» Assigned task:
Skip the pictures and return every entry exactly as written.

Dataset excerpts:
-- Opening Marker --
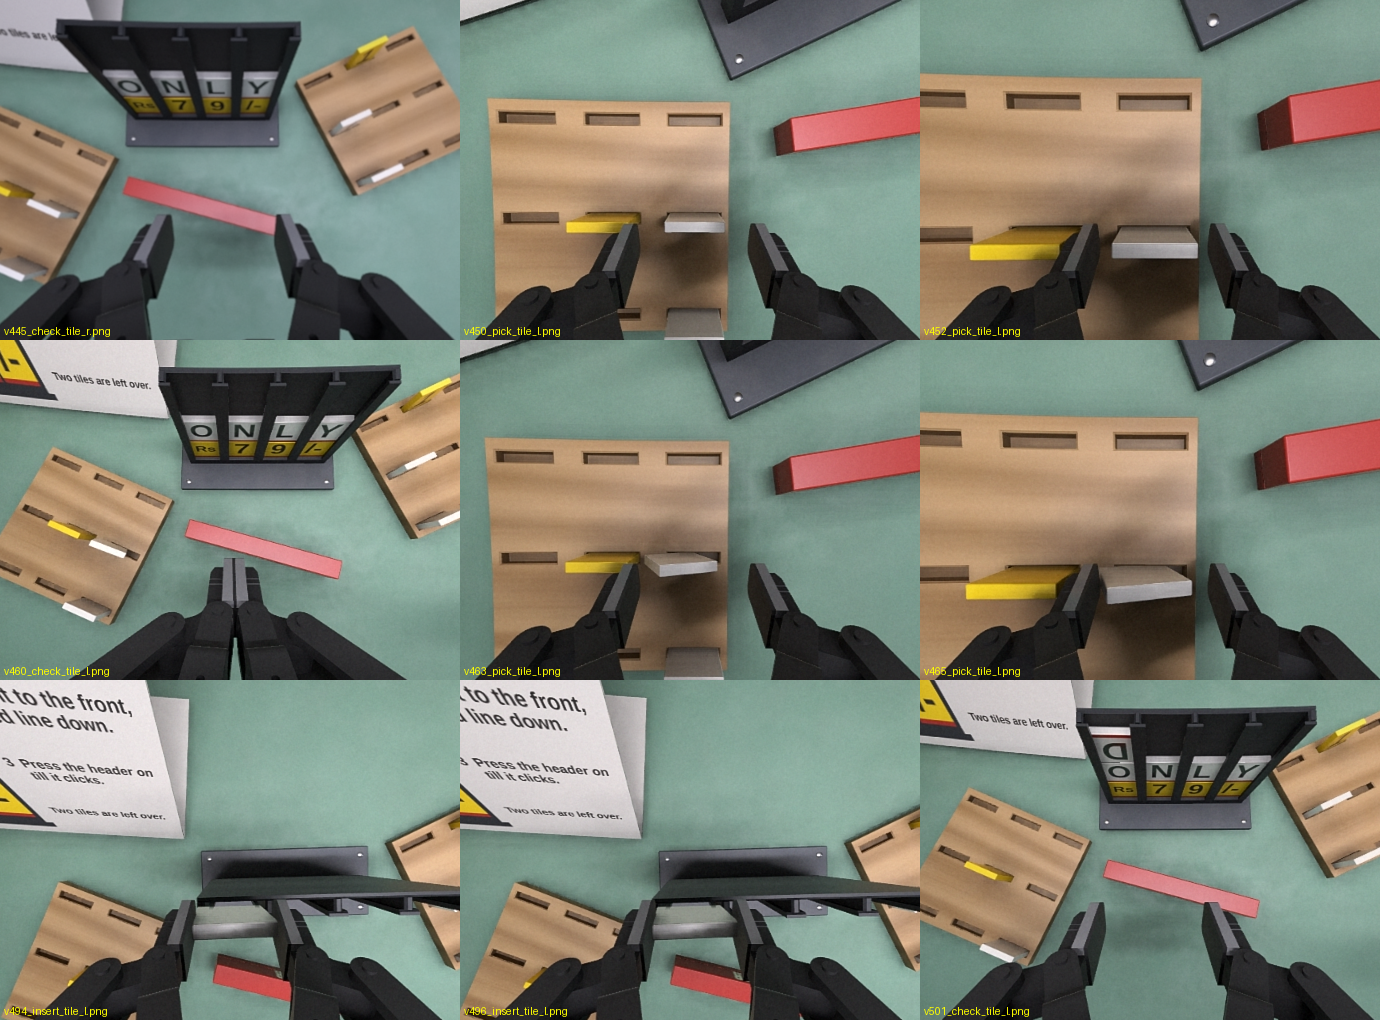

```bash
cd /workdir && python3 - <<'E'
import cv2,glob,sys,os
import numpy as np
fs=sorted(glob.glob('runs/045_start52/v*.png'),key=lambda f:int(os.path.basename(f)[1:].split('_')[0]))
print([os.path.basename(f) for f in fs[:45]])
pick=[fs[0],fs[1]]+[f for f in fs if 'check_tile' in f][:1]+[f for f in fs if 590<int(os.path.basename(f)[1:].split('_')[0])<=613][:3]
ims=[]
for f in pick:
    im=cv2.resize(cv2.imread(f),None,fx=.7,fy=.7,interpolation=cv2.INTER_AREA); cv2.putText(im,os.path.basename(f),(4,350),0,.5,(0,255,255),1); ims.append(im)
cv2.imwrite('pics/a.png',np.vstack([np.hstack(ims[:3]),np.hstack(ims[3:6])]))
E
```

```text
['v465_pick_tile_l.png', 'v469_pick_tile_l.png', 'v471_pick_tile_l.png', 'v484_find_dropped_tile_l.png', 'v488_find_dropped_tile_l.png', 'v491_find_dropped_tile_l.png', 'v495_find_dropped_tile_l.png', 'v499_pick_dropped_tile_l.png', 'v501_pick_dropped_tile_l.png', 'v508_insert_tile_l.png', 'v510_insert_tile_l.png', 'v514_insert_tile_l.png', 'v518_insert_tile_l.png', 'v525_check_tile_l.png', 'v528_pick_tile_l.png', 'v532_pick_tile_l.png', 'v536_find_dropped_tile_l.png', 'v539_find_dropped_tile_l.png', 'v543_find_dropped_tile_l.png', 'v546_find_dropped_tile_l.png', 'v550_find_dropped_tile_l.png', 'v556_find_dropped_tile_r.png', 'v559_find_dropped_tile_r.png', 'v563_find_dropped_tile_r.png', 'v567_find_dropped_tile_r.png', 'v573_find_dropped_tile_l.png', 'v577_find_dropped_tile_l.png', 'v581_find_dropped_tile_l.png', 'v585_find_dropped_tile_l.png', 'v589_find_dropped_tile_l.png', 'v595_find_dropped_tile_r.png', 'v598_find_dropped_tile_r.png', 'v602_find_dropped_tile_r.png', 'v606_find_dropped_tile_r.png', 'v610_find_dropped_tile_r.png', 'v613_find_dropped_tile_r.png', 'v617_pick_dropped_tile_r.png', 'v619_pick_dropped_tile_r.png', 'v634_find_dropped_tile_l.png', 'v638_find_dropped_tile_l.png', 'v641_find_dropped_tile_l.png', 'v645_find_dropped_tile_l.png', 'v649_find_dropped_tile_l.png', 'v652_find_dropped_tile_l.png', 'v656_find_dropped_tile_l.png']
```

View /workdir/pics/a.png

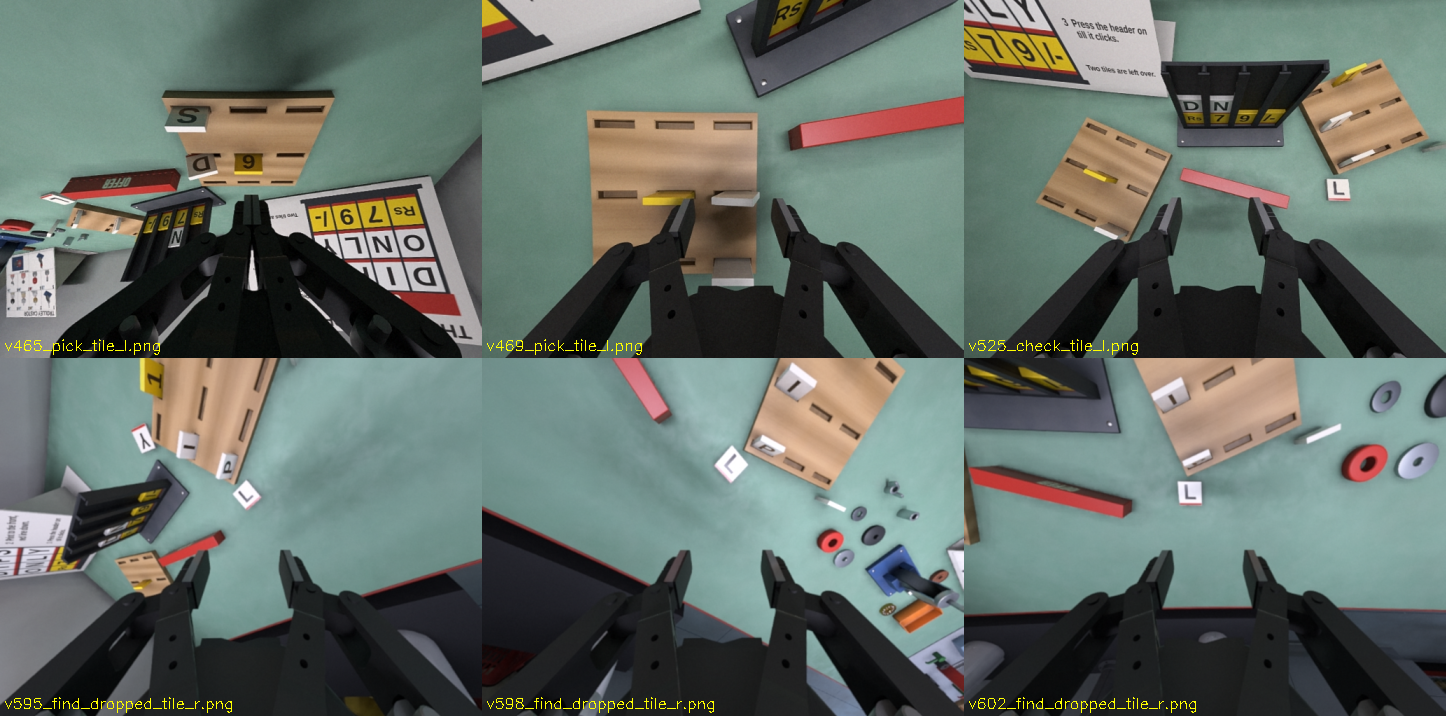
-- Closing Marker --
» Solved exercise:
```bash
cd /workdir && python3 - <<'E'
import cv2,glob,sys,os
import numpy as np
fs=sorted(glob.glob('runs/045_start52/v*.png'),key=lambda f:int(os.path.basename(f)[1:].split('_')[0]))
print([os.path.basename(f) for f in fs[:45]])
pick=[fs[0],fs[1]]+[f for f in fs if 'check_tile' in f][:1]+[f for f in fs if 590<int(os.path.basename(f)[1:].split('_')[0])<=613][:3]
ims=[]
for f in pick:
    im=cv2.resize(cv2.imread(f),None,fx=.7,fy=.7,interpolation=cv2.INTER_AREA); cv2.putText(im,os.path.basename(f),(4,350),0,.5,(0,255,255),1); ims.append(im)
cv2.imwrite('pics/a.png',np.vstack([np.hstack(ims[:3]),np.hstack(ims[3:6])]))
E
```

```text
['v465_pick_tile_l.png', 'v469_pick_tile_l.png', 'v471_pick_tile_l.png', 'v484_find_dropped_tile_l.png', 'v488_find_dropped_tile_l.png', 'v491_find_dropped_tile_l.png', 'v495_find_dropped_tile_l.png', 'v499_pick_dropped_tile_l.png', 'v501_pick_dropped_tile_l.png', 'v508_insert_tile_l.png', 'v510_insert_tile_l.png', 'v514_insert_tile_l.png', 'v518_insert_tile_l.png', 'v525_check_tile_l.png', 'v528_pick_tile_l.png', 'v532_pick_tile_l.png', 'v536_find_dropped_tile_l.png', 'v539_find_dropped_tile_l.png', 'v543_find_dropped_tile_l.png', 'v546_find_dropped_tile_l.png', 'v550_find_dropped_tile_l.png', 'v556_find_dropped_tile_r.png', 'v559_find_dropped_tile_r.png', 'v563_find_dropped_tile_r.png', 'v567_find_dropped_tile_r.png', 'v573_find_dropped_tile_l.png', 'v577_find_dropped_tile_l.png', 'v581_find_dropped_tile_l.png', 'v585_find_dropped_tile_l.png', 'v589_find_dropped_tile_l.png', 'v595_find_dropped_tile_r.png', 'v598_find_dropped_tile_r.png', 'v602_find_dropped_tile_r.png', 'v606_find_dropped_tile_r.png', 'v610_find_dropped_tile_r.png', 'v613_find_dropped_tile_r.png', 'v617_pick_dropped_tile_r.png', 'v619_pick_dropped_tile_r.png', 'v634_find_dropped_tile_l.png', 'v638_find_dropped_tile_l.png', 'v641_find_dropped_tile_l.png', 'v645_find_dropped_tile_l.png', 'v649_find_dropped_tile_l.png', 'v652_find_dropped_tile_l.png', 'v656_find_dropped_tile_l.png']
```

View /workdir/pics/a.png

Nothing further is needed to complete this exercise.